Bukeles harte Haltung gegenüber der Kriminalität dürfte in El Salvador nur wenige Kritiker finden.

„Das ist unerträglich. Die Banden töten, wann immer sie wollen, sie tun, was sie wollen. Sie müssen bestraft werden, und zwar sehr hart“, sagte Mario Alas, 39, als er in der Hauptstadt San Salvador aus einem Pendlerbus stieg.

Die Hauptstadtbewohnerin Juana Sánchez, 55, beschwerte sich: „Denen passiert nichts, sie stecken sie für eine Weile ins Gefängnis und mästen sie, und wenn sie rauskommen, machen sie weiter Jagd auf Menschen, nehmen ihr Geld und töten sie. „

Aber die enorm mächtigen Straßenbanden des Landes haben sich für Bukele als zweischneidiges Schwert erwiesen.
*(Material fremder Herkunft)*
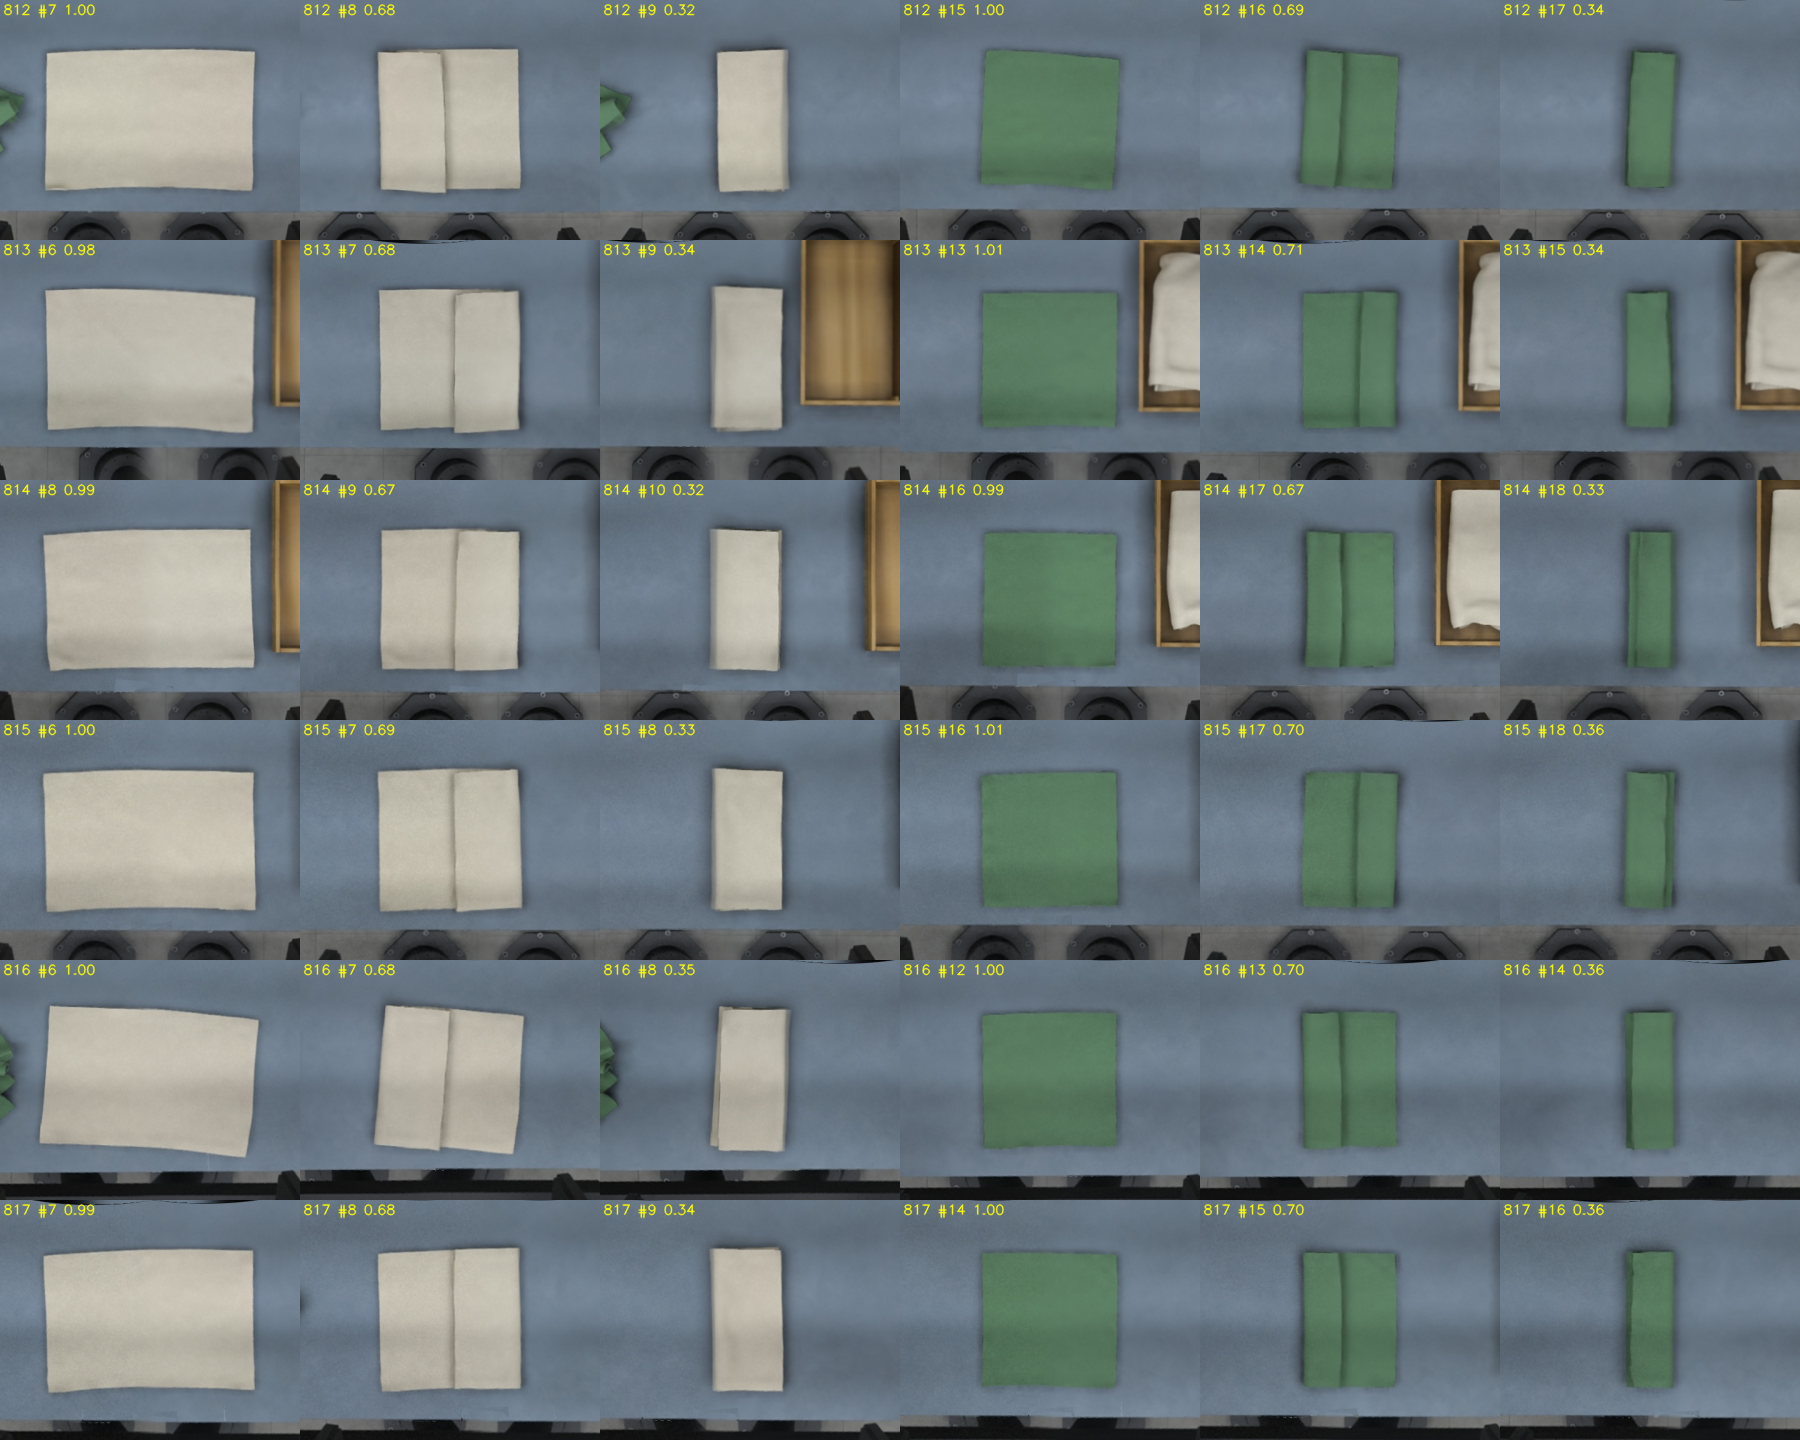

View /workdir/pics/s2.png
„Wir müssen die Menschen in El Salvador daran erinnern, dass das, was jetzt passiert, auf die Nachlässigkeit derjenigen zurückzuführen ist, die Kriminelle geschützt haben“, sagte die konservative Arena-Partei in einer Erklärung.

Das war ein offensichtlicher Hinweis auf einen Bericht des US-Finanzministeriums vom Dezember, in dem es hieß, Bukeles Regierung habe heimlich einen Waffenstillstand mit den Anführern der Banden ausgehandelt. Das widersprach Bukeles Dementi und führte zu Spannungen zwischen den beiden Nationen.

Die US-Regierung behauptet, die Regierung von Bukele habe die Unterstützung der Banden mit finanziellen Vorteilen und Privilegien für ihre inhaftierten Anführer, darunter Prostituierte und Mobiltelefone, erkauft. Bukele weist die Vorwürfe vehement zurück.

Die explosiven Anschuldigungen treffen den Kern eines der am meisten angepriesenen Erfolge von Bukele im Amt: ein Einbruch der Mordrate des Landes.

Die Enthüllungen sind nicht das erste Mal, dass Bukeles Missachtung rechtlicher Feinheiten zu Spannungen mit der Biden-Regierung geführt hat. Nachdem der neue Kongress im Mai den Generalstaatsanwalt und die Richter der Verfassungskammer des Obersten Gerichtshofs abgesetzt hatte, äußerte sich die US-Regierung besorgt über die Richtung des Landes.

Die US-Agentur für internationale Entwicklung kündigte an, die Hilfe von Regierungsbehörden in El Salvador auf Nichtregierungsorganisationen zu verlagern.

Der neue Generalstaatsanwalt von El Salvador gab im Juni bekannt, dass die Regierung die Antikorruptionsmission der Organisation Amerikanischer Staaten in dem zentralamerikanischen Land absagt.

Bukele erfreut sich überaus hoher Beliebtheit. Er trat in ein politisches Vakuum, das von diskreditierten traditionellen Parteien von links und rechts hinterlassen wurde.